Somos pioneiros em acabar com a execução oficial por parte do Estado, mas as polícias matam seis por dia.
Por Mauricio Santoro Do Carta Capital
Em Noor, no Irã, Abdolah Hosseinzadeh dá um tapa no assassino de seu filho, em 15 de abril. O perdão de Hosseinzadeh salvou o homem, que estava prestes a ser enforcado
Em janeiro de 2015, pela primeira vez um brasileiro foi executado por um governo estrangeiro. Policiais da Indonésia fuzilaram Marco Archer, que havia sido condenado por tráfico de drogas naquele país. A execução confrontou o Brasil com a realidade brutal da aplicação da pena de morte. Por que houve uma forte crítica externa ao governo indonésio? As execuções foram ilegais à luz do direito internacional ou a Indonésia está em seu direito soberano?
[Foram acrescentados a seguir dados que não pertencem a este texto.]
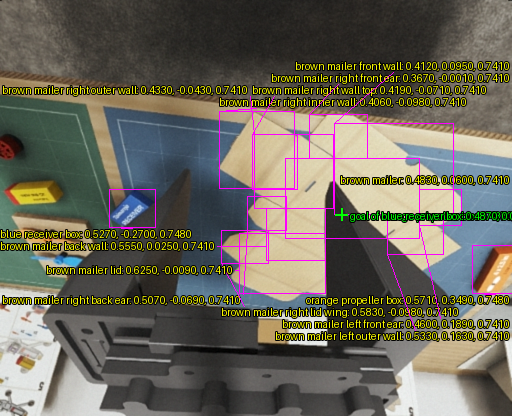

As autoridades brasileiras agiram corretamente ao convocar para consultas seu embaixador em Jacarta? Para responder às perguntas, é preciso analisar como a pena de morte se encaixa no debate contemporâneo de relações internacionais e conhecer o surpreendente e pioneiro papel que o Brasil desempenhou nesse tema.
Panorama Internacional
Desde a Segunda Guerra Mundial há uma objeção crescente à pena de morte, que acompanha a valorização dos direitos humanos e o repúdio às catástrofes humanitárias do século XX. Esses movimentos levaram à abolição dessa forma de punição em diversos países. Atualmente, cerca de 70% eliminaram-na de seus códigos legais ou não a aplicam mais. Em 2013, por exemplo, 22 países (pouco mais de 10% do total mundial) realizaram execuções.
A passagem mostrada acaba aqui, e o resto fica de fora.